= Art Davis (actor) =

American actor

Audrey "Art" Davis (May 31, 1913 – January 16, 1987) was an American musician, singer and actor.

==Biography==
Davis was born in Paradise, Texas, United States. His family moved to Oklahoma when he was two and then back to Texas to the town of Lewisville. His father was a musician, and by the age of seven, Davis was an accomplished fiddler. His parents divorced and his mother moved the family to Dallas where Davis enrolled in high school. He played football and was in the school band playing clarinet. He served in the 112th Cavalry Regiment of the Texas National Guard where he gained riding experience

His first band was called The Rhythm Aces and they worked with many Western Swing bands such as Milton Brown and his Musical Brownies, the Light Crust Doughboys, and Bill Boyd's Cowboy Ramblers. In 1934, Davis was recording with the Cowboy Ramblers for Bluebird Records. He added the mandolin to his repertoire of instruments that he played. He became a staff musician at WRR Radio in Dallas and met Gene Autry who was looking for a backup fiddler for a recording session. He recorded with Autry on September 22, 1935 for American Record Corporation.

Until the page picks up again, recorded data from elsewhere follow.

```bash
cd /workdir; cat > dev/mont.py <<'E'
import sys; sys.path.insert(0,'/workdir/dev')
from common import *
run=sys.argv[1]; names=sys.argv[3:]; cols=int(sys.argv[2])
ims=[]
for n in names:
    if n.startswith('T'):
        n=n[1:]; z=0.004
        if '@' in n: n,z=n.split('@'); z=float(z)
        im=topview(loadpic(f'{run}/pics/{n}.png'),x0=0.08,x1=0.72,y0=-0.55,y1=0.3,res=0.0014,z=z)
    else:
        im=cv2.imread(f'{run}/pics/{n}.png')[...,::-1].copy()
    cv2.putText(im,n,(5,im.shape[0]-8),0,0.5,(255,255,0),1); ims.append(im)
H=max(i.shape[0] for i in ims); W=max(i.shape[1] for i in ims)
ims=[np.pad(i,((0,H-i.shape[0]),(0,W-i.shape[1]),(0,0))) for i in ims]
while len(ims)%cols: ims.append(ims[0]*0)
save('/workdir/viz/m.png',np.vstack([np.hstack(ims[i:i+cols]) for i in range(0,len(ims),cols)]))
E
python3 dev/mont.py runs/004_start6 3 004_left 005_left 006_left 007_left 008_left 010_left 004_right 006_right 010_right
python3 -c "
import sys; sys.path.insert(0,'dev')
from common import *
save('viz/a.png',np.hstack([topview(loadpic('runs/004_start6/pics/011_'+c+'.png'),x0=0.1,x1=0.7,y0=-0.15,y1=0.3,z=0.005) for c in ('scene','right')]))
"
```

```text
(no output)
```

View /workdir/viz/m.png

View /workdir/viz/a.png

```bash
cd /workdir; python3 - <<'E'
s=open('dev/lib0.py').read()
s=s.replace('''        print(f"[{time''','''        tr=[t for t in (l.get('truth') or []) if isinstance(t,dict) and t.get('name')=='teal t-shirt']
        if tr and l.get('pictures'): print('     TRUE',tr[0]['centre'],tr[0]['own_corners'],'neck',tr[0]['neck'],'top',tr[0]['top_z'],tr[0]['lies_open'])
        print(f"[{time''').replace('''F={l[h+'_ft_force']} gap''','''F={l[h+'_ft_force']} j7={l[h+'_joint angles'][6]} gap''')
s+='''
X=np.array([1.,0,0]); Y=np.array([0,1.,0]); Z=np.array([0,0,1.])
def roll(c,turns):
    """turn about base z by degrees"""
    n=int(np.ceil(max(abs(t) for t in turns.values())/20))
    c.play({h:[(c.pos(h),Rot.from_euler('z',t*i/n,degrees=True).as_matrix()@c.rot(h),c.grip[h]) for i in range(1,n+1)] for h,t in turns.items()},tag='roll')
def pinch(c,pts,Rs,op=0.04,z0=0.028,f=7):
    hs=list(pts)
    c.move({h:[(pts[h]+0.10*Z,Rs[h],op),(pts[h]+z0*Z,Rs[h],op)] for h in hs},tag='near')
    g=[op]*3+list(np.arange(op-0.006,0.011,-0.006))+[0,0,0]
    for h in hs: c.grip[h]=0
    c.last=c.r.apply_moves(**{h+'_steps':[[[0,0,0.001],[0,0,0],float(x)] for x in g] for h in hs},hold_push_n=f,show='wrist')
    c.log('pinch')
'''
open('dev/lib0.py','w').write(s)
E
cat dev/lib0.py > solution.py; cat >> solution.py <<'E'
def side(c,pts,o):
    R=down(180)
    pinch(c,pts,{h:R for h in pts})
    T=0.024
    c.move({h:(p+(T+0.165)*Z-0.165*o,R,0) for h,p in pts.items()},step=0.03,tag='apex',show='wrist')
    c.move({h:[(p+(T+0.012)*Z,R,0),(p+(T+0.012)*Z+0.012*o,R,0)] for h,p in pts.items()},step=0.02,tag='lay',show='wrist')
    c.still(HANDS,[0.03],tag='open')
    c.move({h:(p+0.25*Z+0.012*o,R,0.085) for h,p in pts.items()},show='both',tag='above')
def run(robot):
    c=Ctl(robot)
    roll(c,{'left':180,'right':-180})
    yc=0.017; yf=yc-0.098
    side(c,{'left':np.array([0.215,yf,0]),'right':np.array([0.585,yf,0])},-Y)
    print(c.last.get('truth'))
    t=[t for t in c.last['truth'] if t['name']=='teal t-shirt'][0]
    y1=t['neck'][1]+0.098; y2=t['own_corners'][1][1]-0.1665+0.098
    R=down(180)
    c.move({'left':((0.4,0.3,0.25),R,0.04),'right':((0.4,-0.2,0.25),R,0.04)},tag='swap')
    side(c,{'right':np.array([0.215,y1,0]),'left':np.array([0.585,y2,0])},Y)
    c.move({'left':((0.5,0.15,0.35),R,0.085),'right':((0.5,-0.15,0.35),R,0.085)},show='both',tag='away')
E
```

Autry offered Davis work in Autry's movies and on road tours. He worked with Autry for three years and then moved to Equity Pictures to work on Adventures of the Masked Phantom (1939) under the name Larry Mason. His next movie was The Texas Marshal (1941) with Tim McCoy. He then appeared in six serial films in 1941 and 1942 with Lee Powell and his singing buddy Bill Boyd. Davis served in the United States Navy in World War II. His last time on film was a short musical A Cowboy's Holiday (1949).

Davis continued to make a living with music into the 1980s. He died in January 1987, at the age of 73 in Bloomburg, Texas.